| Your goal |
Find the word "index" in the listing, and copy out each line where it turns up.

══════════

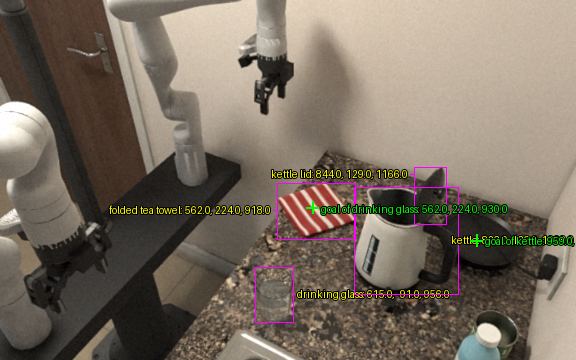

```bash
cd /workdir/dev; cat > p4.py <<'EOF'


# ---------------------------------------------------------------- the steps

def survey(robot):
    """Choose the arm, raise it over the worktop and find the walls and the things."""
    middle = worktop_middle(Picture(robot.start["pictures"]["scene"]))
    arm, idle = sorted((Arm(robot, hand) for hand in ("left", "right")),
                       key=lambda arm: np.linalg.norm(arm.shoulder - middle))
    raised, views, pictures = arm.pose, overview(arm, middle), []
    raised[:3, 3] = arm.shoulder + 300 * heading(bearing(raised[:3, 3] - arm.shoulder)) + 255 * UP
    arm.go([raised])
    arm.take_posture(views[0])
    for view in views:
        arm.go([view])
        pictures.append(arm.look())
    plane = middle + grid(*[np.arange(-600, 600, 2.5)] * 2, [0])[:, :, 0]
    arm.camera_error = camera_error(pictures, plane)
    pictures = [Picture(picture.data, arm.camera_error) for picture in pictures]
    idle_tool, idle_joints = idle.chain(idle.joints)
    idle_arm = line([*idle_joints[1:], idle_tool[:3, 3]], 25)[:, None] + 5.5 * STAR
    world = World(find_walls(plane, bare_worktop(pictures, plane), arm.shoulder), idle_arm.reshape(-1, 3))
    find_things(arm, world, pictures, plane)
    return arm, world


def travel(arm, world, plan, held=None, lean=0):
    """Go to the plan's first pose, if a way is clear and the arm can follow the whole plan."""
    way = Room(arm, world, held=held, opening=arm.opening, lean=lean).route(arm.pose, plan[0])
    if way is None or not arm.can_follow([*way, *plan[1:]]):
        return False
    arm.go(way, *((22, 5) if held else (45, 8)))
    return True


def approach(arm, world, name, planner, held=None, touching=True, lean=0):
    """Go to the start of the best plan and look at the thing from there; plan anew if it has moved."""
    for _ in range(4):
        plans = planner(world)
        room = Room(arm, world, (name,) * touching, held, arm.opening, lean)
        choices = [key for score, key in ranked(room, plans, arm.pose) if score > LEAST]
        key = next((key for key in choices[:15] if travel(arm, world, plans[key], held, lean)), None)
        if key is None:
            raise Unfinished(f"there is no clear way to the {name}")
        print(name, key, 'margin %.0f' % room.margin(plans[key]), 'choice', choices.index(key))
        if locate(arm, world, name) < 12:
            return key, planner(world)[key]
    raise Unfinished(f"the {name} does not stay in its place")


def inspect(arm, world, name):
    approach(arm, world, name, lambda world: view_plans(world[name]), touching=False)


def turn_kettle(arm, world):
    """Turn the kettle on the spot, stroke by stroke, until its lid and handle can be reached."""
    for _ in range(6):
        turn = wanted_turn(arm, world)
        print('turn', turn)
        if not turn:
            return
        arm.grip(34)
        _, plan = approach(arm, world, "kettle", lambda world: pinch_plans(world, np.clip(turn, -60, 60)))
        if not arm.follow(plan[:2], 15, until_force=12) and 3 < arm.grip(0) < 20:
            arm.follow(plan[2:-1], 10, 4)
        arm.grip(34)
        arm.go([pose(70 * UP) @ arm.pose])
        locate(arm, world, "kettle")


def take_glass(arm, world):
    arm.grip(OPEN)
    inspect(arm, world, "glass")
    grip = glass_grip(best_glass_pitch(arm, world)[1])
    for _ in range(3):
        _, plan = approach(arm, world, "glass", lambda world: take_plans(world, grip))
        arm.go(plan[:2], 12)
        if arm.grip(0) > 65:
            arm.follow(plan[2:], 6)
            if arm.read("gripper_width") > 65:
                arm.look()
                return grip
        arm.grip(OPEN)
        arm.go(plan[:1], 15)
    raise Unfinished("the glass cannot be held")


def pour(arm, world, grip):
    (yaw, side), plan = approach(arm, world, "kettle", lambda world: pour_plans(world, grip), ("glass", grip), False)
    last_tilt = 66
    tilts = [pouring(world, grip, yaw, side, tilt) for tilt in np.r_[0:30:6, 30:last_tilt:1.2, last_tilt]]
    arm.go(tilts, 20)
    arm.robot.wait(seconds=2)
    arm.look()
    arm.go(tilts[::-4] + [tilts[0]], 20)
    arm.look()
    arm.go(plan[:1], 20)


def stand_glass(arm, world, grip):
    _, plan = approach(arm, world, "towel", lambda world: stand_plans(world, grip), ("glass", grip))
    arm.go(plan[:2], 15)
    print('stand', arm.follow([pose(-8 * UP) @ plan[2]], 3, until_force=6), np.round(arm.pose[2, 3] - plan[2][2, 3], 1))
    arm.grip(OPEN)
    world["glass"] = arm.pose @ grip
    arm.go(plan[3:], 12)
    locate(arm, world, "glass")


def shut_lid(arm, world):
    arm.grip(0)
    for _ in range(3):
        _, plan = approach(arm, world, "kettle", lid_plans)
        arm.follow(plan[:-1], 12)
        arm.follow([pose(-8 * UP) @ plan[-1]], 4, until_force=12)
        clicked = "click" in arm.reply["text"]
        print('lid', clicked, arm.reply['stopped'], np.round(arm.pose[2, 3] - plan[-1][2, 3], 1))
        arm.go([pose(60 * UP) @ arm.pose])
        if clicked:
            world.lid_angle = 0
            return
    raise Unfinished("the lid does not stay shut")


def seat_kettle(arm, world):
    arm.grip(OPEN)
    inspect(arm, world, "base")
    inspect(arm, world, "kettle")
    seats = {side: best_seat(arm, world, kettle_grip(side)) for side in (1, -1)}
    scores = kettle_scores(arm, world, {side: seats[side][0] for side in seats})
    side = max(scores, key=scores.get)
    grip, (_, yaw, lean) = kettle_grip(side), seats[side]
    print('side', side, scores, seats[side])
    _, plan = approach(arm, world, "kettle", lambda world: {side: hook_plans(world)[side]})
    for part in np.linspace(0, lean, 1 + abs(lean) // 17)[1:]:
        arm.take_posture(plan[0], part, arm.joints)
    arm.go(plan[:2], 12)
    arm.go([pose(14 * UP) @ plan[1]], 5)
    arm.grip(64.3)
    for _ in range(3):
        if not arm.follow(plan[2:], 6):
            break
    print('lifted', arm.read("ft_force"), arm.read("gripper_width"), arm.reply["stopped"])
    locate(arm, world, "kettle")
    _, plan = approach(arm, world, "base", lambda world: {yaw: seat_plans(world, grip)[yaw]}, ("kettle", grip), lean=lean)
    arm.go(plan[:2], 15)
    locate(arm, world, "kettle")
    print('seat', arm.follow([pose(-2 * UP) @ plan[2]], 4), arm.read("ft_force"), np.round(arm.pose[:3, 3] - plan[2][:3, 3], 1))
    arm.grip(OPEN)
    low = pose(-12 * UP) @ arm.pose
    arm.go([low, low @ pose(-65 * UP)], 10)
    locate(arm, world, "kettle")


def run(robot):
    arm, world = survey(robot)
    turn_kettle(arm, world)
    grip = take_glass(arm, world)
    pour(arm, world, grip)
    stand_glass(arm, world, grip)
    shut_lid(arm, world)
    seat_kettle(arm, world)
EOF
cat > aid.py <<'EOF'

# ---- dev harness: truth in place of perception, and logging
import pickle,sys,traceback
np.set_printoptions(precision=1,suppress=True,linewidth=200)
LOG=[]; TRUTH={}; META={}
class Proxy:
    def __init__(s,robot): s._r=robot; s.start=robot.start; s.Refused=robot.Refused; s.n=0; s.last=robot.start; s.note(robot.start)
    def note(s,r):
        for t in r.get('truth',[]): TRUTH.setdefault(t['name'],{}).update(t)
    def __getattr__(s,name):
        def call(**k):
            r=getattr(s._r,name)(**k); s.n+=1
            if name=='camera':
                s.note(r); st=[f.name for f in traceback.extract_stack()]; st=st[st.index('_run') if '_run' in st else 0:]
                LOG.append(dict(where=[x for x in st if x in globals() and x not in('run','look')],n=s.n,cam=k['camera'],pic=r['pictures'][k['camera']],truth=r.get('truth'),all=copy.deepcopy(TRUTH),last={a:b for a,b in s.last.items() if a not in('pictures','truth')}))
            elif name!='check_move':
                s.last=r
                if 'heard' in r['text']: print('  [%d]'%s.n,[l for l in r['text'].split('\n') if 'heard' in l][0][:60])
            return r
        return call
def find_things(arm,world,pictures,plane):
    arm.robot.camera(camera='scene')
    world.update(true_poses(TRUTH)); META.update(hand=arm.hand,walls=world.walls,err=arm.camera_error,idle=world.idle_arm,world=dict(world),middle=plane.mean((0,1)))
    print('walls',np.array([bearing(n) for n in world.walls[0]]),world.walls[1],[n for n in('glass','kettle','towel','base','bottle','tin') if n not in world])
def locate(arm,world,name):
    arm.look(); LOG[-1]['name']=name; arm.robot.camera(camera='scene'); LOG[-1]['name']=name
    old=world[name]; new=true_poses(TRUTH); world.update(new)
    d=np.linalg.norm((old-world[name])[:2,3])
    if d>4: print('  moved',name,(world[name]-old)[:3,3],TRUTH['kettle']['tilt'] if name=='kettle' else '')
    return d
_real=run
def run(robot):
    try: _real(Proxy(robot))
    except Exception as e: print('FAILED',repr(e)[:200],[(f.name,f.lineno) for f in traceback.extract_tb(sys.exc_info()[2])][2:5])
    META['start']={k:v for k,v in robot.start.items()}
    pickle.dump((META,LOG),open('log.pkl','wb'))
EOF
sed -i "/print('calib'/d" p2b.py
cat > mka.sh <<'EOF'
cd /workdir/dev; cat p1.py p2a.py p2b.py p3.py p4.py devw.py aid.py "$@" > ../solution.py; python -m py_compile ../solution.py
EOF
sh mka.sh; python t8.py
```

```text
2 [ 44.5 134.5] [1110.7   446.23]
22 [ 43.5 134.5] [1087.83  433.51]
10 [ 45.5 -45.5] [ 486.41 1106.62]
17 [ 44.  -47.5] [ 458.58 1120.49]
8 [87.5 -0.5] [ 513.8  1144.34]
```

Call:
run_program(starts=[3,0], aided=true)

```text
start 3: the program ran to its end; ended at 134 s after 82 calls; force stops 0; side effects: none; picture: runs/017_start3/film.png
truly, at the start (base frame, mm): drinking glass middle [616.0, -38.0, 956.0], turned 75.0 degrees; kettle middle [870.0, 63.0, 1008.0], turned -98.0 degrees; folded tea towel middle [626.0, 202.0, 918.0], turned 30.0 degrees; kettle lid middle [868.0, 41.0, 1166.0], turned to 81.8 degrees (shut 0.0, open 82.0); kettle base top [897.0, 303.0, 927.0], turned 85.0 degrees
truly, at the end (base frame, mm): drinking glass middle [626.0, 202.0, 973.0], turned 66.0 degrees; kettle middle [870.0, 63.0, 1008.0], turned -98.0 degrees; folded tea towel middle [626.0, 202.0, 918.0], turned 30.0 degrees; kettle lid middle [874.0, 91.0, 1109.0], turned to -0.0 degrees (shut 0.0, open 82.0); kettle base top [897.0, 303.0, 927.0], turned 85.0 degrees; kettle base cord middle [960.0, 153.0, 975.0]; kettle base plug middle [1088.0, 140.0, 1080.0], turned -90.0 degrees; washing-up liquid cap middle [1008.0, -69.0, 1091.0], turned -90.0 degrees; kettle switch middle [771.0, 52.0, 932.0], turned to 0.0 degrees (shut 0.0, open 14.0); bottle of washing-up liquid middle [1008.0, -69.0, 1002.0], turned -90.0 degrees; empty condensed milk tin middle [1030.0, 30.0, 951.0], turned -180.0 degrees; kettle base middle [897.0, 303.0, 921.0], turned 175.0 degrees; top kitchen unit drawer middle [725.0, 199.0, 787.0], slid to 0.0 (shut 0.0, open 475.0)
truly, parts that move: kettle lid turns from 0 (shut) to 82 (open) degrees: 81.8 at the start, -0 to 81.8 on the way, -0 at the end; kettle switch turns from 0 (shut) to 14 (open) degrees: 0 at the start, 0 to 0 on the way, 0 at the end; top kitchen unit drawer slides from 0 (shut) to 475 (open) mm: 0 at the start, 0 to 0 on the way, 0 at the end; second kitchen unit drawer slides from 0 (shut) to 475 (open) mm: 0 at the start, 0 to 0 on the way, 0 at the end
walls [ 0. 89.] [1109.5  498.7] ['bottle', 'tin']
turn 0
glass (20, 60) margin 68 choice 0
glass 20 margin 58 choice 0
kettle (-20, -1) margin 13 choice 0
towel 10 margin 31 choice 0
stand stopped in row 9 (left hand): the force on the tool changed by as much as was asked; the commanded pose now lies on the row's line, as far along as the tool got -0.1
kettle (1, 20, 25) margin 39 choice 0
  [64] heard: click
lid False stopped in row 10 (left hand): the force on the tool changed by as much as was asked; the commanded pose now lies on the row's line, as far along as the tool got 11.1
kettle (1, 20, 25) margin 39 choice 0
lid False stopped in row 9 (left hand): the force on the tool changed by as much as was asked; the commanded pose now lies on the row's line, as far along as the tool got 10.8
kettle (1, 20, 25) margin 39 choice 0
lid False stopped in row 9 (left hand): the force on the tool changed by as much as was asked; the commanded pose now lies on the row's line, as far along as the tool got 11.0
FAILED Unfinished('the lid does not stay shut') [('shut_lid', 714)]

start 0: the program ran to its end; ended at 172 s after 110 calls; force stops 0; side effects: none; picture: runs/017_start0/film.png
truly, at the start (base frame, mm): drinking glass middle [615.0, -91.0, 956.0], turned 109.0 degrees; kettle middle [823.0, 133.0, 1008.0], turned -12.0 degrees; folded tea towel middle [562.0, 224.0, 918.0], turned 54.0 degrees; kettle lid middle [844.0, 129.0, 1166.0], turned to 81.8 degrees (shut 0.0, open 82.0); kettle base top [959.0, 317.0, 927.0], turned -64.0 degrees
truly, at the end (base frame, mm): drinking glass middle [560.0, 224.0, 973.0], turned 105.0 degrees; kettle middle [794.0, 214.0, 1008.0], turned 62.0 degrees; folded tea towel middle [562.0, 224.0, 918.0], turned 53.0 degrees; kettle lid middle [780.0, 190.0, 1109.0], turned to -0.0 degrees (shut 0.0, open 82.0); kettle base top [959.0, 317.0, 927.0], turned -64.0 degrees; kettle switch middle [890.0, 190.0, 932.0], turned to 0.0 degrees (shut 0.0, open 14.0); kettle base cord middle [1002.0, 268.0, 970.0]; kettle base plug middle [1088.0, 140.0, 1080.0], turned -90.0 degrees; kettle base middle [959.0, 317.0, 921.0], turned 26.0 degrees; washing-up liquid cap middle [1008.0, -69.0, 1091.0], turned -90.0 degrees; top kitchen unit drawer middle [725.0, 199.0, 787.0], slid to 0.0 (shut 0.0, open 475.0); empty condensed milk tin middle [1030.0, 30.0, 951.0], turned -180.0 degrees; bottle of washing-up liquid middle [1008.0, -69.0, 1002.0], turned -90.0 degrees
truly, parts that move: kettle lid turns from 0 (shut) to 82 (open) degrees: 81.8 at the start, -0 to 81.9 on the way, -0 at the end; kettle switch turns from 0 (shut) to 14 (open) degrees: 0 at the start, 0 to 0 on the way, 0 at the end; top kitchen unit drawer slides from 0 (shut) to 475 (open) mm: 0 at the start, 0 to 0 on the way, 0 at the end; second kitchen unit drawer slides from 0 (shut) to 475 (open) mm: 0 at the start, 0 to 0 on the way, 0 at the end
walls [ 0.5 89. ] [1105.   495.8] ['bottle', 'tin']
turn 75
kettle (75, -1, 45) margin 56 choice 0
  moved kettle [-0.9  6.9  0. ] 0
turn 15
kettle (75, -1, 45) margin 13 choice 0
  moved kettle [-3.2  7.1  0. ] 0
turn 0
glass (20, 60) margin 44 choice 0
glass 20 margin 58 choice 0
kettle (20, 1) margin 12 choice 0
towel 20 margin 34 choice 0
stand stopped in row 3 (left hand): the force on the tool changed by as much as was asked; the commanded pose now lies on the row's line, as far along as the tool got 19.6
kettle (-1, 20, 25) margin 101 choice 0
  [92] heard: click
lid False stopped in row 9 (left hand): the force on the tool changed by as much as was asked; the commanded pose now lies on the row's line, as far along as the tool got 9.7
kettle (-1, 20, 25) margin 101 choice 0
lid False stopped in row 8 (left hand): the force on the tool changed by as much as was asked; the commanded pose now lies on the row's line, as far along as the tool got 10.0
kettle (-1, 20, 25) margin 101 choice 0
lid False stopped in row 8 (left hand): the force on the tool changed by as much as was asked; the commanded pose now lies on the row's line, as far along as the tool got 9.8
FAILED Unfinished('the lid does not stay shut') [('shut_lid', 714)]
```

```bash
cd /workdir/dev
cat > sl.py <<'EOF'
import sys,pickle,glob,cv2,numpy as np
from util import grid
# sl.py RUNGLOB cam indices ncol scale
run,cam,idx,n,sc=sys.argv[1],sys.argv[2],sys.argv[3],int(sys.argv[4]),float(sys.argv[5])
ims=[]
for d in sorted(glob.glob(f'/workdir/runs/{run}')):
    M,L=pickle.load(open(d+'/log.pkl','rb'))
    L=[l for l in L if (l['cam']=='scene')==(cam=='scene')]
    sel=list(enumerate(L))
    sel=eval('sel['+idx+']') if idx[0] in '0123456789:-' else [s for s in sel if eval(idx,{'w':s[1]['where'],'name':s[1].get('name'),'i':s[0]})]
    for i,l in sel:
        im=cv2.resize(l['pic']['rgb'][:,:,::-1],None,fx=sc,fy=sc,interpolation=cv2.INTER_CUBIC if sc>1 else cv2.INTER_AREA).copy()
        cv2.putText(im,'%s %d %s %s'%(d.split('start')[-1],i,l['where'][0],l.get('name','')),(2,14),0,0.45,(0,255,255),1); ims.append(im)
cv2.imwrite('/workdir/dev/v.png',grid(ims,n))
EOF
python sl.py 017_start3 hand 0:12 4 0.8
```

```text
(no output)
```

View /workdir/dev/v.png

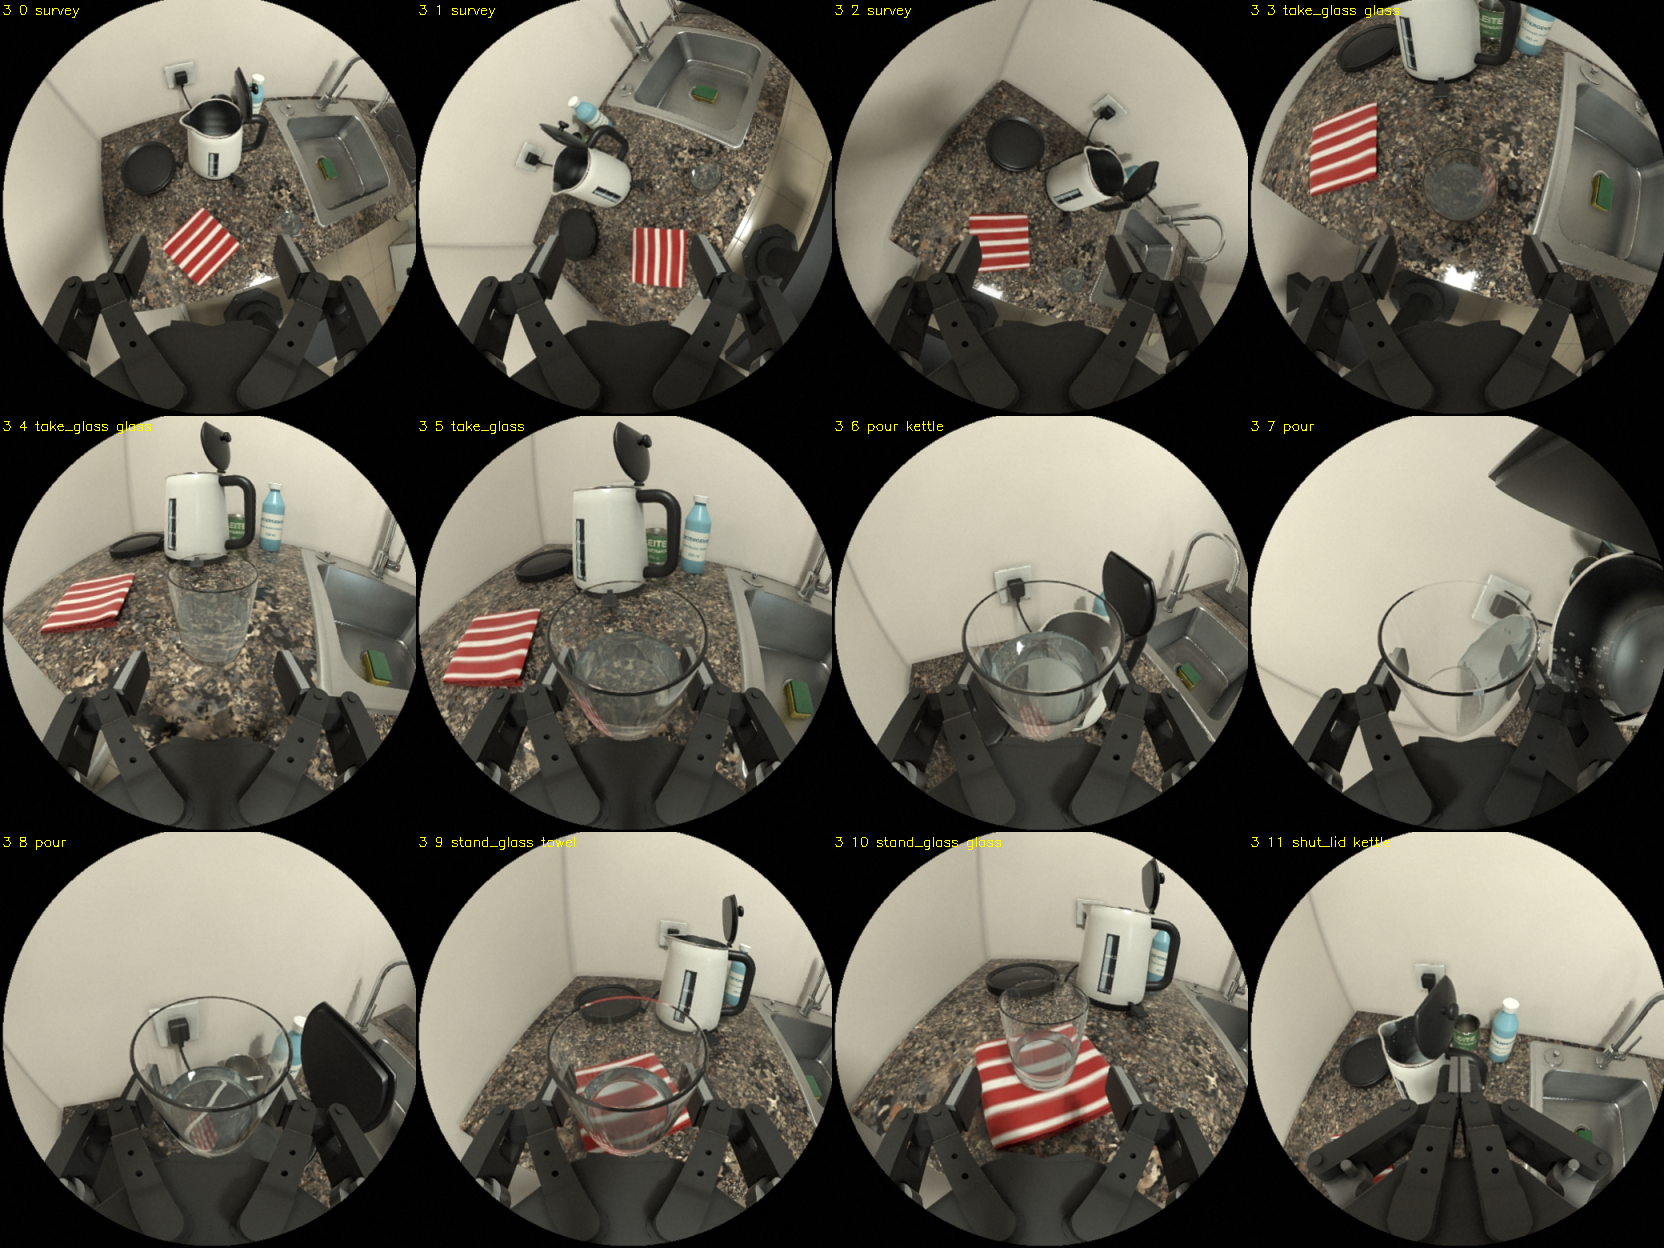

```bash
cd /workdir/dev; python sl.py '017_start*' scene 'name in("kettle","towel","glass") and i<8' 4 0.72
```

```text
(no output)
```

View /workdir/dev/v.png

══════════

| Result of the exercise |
        print(name, key, 'margin %.0f' % room.margin(plans[key]), 'choice', choices.index(key))
                s.note(r); st=[f.name for f in traceback.extract_stack()]; st=st[st.index('_run') if '_run' in st else 0:]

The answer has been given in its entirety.